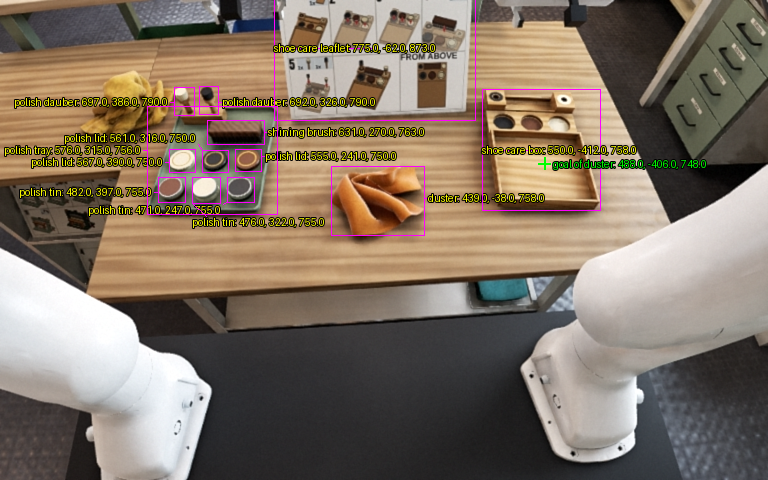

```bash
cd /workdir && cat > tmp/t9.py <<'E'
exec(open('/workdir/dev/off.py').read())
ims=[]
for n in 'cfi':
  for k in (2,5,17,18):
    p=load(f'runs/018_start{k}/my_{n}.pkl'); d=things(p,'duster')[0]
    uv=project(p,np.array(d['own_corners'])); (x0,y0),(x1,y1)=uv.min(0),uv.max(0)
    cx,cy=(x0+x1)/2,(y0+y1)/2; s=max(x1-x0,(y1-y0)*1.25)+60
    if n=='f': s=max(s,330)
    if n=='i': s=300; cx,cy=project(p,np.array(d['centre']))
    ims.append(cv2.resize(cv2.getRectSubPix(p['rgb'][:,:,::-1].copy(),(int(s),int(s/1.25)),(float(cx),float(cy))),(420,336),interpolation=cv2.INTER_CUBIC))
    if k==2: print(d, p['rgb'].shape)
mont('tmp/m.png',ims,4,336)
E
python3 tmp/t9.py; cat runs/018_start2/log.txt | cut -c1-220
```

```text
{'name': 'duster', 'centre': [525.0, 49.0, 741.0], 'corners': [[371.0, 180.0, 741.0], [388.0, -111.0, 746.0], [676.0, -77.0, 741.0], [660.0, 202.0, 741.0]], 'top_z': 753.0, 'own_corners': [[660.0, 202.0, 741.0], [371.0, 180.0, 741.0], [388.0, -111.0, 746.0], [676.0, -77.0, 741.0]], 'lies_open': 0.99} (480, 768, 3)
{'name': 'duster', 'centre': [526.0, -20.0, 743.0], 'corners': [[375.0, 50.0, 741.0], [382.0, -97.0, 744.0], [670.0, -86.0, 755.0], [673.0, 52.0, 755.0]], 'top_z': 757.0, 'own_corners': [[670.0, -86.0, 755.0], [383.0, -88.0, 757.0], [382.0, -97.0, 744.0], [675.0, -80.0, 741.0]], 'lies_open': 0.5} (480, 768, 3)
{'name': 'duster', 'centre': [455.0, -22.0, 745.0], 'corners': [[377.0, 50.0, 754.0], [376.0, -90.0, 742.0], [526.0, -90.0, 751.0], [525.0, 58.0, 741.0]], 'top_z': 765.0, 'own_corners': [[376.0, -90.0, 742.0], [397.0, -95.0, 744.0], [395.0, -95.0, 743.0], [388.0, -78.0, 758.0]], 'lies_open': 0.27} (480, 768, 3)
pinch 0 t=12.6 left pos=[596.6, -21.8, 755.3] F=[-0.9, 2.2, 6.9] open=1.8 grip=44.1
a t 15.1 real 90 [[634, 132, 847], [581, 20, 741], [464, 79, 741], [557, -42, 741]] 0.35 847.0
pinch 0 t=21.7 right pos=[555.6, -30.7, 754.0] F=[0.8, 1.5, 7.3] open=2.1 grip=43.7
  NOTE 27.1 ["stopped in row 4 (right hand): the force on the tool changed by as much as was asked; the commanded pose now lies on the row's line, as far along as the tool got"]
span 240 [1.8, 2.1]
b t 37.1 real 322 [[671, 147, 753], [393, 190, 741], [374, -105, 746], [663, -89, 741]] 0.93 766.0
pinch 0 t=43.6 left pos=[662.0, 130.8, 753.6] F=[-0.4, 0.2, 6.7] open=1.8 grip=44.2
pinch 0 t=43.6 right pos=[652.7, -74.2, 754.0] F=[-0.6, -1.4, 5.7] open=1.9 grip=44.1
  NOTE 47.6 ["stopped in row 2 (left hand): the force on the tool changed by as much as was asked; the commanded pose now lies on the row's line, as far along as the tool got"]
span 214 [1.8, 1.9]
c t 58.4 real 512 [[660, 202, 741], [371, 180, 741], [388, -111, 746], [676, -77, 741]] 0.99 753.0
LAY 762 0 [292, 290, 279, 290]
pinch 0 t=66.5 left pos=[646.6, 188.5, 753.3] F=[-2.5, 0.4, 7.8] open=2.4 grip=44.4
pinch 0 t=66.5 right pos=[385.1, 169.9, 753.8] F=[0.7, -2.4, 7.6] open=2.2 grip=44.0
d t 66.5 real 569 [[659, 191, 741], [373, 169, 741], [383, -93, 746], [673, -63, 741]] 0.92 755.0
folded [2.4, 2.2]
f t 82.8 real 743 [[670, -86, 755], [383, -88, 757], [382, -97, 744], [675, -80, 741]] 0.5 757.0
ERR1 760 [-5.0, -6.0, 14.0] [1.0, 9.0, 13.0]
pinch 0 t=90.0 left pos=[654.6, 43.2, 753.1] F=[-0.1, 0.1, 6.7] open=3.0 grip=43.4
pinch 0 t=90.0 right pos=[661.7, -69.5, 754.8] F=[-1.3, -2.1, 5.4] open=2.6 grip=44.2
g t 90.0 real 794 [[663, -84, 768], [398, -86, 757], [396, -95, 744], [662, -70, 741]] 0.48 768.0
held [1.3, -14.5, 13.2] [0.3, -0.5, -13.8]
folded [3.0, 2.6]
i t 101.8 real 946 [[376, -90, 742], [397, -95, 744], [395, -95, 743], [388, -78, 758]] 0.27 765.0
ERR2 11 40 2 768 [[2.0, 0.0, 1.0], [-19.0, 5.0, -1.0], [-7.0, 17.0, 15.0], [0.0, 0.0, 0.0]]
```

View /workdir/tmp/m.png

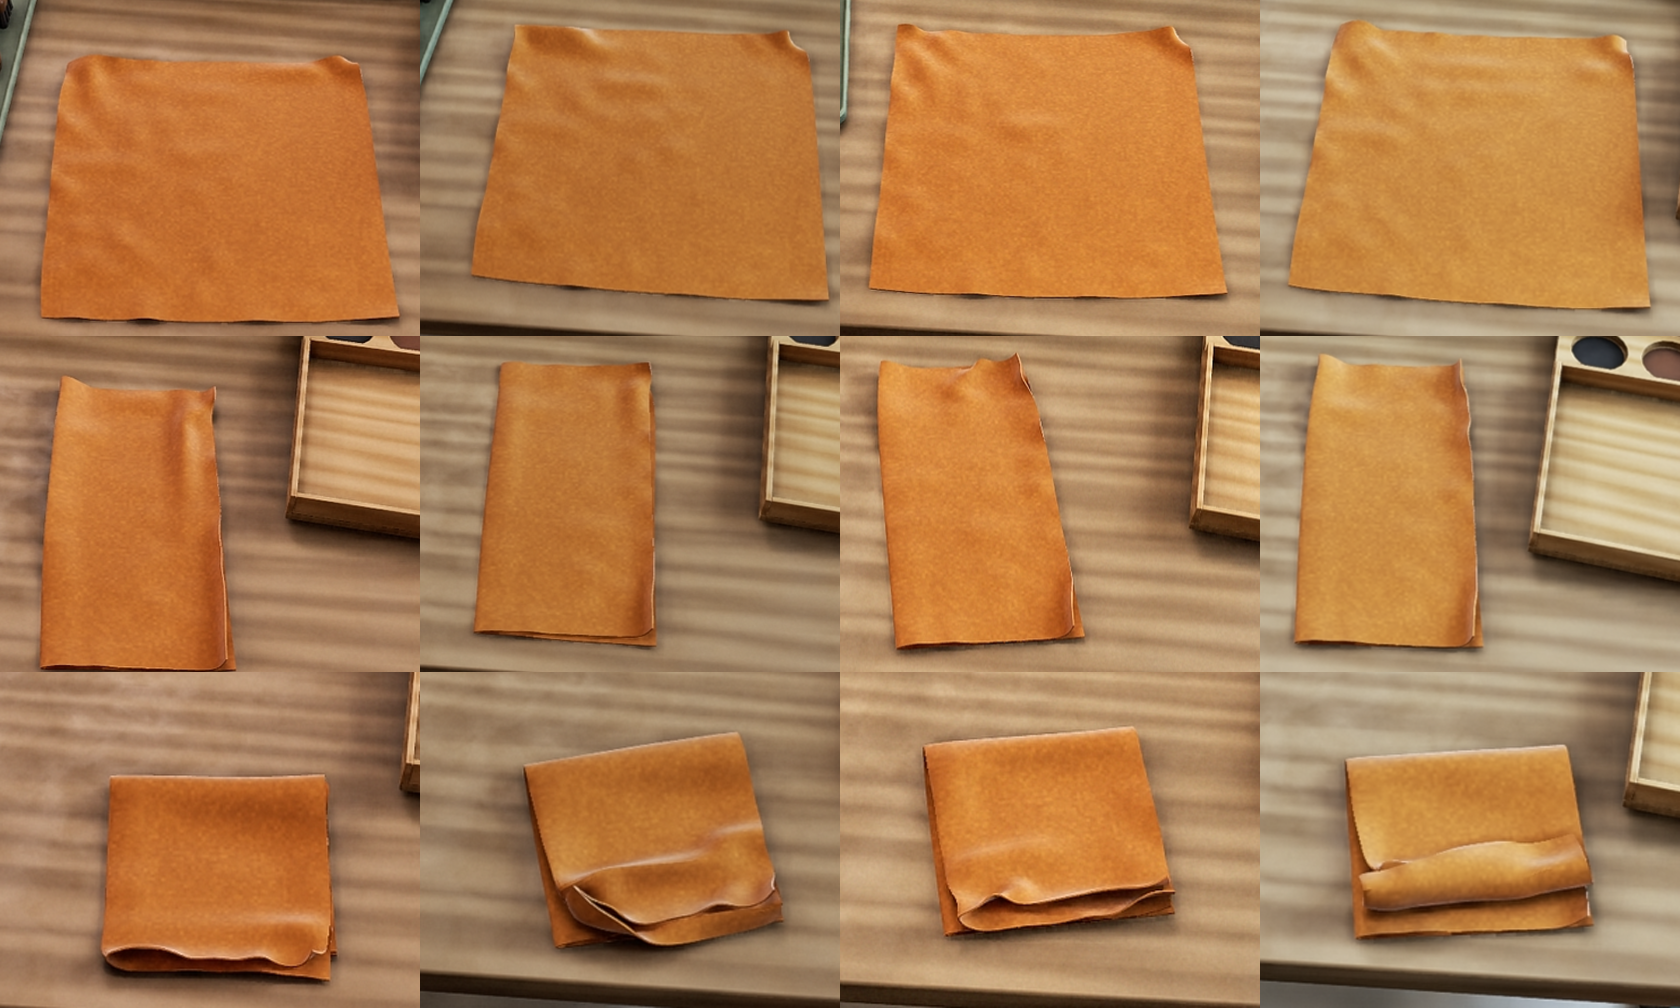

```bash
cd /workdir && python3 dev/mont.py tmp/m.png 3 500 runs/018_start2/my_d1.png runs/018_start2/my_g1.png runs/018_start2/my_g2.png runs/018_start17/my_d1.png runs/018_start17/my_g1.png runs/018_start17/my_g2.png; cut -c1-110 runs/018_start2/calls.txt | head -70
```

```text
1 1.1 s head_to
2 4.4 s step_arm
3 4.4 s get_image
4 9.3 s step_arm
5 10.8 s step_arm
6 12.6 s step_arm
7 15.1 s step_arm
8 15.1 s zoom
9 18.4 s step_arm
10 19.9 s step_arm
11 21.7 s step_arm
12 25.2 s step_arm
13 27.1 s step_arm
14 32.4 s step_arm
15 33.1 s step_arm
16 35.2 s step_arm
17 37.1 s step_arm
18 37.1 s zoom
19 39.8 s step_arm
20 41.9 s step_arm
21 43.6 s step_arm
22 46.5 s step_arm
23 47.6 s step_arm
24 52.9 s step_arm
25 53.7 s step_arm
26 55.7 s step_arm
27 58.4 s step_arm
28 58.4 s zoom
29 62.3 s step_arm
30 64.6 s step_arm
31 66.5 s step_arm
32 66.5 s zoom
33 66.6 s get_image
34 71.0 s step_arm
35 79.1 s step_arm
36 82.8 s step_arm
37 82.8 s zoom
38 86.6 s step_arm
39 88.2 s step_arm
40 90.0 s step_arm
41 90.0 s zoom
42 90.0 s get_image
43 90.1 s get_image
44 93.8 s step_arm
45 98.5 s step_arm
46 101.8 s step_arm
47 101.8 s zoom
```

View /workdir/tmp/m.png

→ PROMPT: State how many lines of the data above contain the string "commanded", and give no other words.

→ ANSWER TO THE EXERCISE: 2